I see a couple where they are both avoidantly attached and the man in this couple is strongly that way. He wants a relationships, but he is in that pain-pain dilemma. If he lets her in it hurts, if he keeps her out that loneliness is painful. Additionally, he has a severe chronic pain condition. I find myself confronting the pain-pain-pain dilemma of his life and his relationship. Having this example of the use of several types of confrontation is very helpful.
Thank you for all your comments and noticing the different levels of confrontation.
The overall arc of the session was to help him move from a symbiotic position (I don’t want to be accountable/responsible for my affair choice) to a more differentiated position of facing the consequences of his action and dealing with them from a non passive position.

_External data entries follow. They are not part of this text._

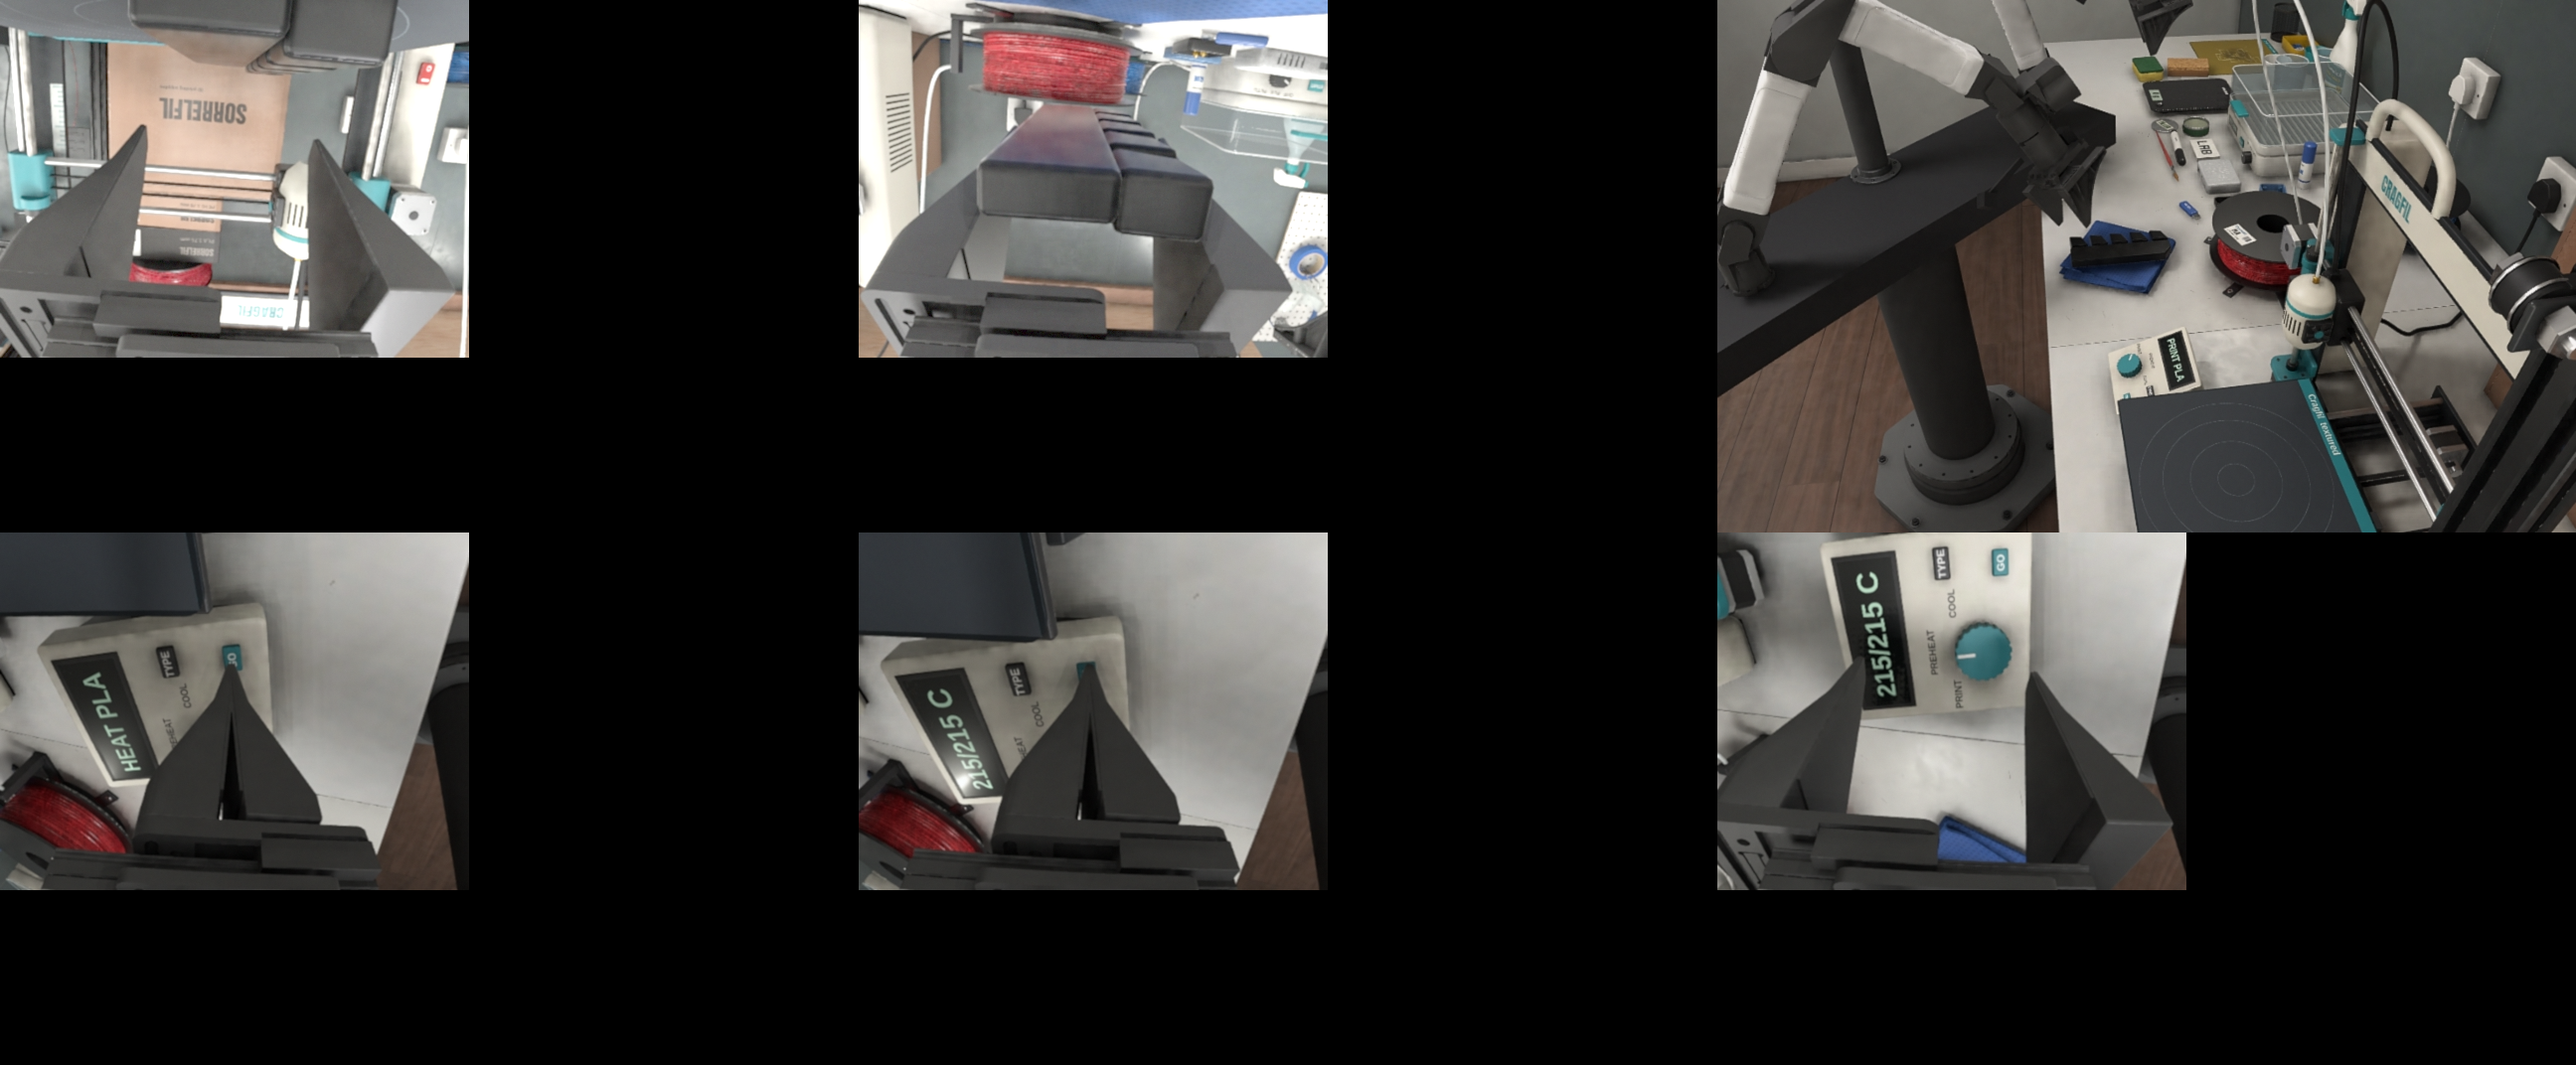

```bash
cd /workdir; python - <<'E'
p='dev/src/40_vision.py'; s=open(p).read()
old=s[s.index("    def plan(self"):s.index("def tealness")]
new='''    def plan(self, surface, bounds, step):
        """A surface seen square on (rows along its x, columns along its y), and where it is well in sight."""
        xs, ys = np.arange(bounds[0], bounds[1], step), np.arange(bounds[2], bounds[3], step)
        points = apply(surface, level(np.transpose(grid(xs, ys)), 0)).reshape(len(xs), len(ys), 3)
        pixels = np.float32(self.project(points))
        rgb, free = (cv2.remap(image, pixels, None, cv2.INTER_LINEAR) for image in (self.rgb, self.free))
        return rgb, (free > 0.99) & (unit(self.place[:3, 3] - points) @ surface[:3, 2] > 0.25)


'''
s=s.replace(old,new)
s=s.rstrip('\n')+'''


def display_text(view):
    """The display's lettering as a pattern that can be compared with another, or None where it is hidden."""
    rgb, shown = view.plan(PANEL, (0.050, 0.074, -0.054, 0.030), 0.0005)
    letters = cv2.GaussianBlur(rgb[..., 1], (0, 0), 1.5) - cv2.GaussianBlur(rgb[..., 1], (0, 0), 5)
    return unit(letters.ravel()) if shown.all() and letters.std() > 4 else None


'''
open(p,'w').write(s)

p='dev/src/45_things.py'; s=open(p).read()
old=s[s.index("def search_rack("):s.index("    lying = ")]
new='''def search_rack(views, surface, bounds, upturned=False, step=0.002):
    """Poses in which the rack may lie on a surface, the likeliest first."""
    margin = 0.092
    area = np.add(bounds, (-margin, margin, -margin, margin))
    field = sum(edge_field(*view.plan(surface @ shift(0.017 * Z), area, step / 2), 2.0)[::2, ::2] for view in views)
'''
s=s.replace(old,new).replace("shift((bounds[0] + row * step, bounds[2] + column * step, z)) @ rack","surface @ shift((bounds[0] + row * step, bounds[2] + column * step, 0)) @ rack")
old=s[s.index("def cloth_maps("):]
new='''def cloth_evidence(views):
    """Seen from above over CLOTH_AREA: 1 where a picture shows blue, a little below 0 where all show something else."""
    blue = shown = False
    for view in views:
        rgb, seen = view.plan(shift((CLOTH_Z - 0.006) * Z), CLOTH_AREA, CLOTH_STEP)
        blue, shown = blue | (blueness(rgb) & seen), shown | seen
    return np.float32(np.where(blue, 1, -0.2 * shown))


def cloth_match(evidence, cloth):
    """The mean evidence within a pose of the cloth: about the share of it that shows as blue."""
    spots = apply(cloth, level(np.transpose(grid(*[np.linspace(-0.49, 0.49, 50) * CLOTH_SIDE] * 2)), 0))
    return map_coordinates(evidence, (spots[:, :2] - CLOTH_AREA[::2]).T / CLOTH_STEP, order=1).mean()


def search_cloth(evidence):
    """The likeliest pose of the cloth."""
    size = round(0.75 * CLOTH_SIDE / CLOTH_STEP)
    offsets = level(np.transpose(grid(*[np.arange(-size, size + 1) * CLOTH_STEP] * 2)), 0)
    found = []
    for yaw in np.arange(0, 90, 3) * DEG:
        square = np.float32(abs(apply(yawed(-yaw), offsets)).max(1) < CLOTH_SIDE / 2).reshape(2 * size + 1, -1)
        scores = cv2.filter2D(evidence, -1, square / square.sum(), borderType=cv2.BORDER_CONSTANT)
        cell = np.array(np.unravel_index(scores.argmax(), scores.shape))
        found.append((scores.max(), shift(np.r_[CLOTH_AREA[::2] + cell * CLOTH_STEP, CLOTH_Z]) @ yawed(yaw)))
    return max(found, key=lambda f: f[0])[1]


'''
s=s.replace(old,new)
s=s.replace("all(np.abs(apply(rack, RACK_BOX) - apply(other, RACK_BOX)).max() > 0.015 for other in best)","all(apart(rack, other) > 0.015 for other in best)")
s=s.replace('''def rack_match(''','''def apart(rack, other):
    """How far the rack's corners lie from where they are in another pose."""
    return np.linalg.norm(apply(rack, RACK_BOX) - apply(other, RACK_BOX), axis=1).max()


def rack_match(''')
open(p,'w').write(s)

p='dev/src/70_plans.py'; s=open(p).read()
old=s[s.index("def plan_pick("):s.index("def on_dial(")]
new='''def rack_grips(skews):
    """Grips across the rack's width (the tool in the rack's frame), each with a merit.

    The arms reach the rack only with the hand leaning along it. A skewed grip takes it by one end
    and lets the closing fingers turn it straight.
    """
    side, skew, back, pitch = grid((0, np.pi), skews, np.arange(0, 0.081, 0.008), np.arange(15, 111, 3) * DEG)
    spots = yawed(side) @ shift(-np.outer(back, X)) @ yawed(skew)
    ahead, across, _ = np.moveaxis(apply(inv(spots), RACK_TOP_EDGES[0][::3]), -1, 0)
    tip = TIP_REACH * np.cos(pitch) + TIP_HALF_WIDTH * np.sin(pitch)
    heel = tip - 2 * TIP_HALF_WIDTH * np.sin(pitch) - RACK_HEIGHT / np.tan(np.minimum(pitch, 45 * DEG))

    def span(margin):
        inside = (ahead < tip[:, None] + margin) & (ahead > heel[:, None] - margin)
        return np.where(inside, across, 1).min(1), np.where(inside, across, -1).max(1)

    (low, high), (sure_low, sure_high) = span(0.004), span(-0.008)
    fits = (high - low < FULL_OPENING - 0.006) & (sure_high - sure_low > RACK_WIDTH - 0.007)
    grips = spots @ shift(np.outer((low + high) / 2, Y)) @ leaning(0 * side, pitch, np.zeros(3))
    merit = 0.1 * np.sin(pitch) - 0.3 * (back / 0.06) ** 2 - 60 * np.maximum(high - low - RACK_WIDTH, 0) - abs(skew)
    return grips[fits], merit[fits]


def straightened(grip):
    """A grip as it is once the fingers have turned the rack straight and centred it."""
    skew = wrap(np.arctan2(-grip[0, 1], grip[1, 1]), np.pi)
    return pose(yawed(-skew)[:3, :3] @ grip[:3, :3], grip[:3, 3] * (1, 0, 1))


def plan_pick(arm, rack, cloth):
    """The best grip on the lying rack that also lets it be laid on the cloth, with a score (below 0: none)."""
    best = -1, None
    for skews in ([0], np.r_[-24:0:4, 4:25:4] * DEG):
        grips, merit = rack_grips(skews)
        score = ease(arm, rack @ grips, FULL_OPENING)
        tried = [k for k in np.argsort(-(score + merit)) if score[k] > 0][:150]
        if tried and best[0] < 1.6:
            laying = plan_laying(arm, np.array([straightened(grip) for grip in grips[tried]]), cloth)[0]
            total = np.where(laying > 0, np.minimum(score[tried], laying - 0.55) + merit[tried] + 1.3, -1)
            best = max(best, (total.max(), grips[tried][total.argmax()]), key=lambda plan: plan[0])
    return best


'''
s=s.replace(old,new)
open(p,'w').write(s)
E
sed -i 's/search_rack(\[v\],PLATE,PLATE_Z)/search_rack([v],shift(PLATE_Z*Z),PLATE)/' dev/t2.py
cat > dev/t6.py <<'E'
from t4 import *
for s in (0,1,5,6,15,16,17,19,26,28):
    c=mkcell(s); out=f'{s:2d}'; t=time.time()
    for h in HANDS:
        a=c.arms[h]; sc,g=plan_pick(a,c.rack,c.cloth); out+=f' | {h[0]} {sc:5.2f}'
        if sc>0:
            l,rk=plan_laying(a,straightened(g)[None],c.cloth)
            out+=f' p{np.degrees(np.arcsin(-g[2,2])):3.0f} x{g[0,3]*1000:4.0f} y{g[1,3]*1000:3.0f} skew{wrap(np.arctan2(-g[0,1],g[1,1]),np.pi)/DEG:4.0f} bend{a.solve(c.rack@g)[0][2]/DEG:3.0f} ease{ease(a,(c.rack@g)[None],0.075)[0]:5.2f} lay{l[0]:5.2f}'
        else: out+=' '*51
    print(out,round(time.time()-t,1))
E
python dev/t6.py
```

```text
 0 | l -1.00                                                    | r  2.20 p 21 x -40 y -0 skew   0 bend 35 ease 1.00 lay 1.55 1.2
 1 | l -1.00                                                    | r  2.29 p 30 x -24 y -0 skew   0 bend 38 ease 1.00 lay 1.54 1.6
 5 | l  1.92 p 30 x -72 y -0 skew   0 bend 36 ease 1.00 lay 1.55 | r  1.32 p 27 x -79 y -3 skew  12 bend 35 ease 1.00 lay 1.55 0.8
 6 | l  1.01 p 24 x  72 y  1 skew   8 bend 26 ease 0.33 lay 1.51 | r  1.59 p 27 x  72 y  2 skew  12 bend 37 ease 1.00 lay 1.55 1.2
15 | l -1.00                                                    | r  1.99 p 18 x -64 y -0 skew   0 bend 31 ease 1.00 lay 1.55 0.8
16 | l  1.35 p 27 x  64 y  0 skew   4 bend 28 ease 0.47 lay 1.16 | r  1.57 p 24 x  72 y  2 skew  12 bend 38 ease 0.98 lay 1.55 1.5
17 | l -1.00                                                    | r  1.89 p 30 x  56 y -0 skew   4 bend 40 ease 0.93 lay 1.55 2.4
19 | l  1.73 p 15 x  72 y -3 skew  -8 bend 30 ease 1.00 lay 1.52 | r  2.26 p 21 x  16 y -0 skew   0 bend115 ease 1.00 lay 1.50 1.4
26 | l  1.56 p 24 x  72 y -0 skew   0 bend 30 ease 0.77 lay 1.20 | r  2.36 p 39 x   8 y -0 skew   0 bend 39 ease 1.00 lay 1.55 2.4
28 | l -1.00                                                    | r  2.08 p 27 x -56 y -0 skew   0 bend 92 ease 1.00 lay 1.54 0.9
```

These kinds of confrontation experiences are learned over time and from multiple resources. I certainly could not do this just by attending a conference, workshop, reading a book etc.
These kinds of sessions go beyond theory and technique – I need the necessary starch in my backbone to do this kind of work.
This approach came from a lot of trial and error and being in ongoing training programs to get feedback on where i was missing the boat – a lot like what you are getting in this training 🙂
Stay Steady
Pete
I’m not a couple’s therapist, but I do badly need and want to learn the art of confrontation. As all people are in relationship, I beleive the same principles apply. I wonder if you, Pete and Ellen would be willing to do a brief course on confrontation, for anyone working in the therapy field?
In my training – 4 years, the whole emphasis was on attunement, rupture and repair. Never was confrontation, addressed, and certainly not that it was ok to increase anxiety for the client. I dont know what its like in the US, but this left me feeling sadly ill equipped and undertrained for addressing the reality of this work.
I have followed the Masterson approach, and from that got an understanding of separation/ individuation, as well as the need to confront. But I feel I still need the actual growth in these areas to have the confidence, and know how in myself to do it.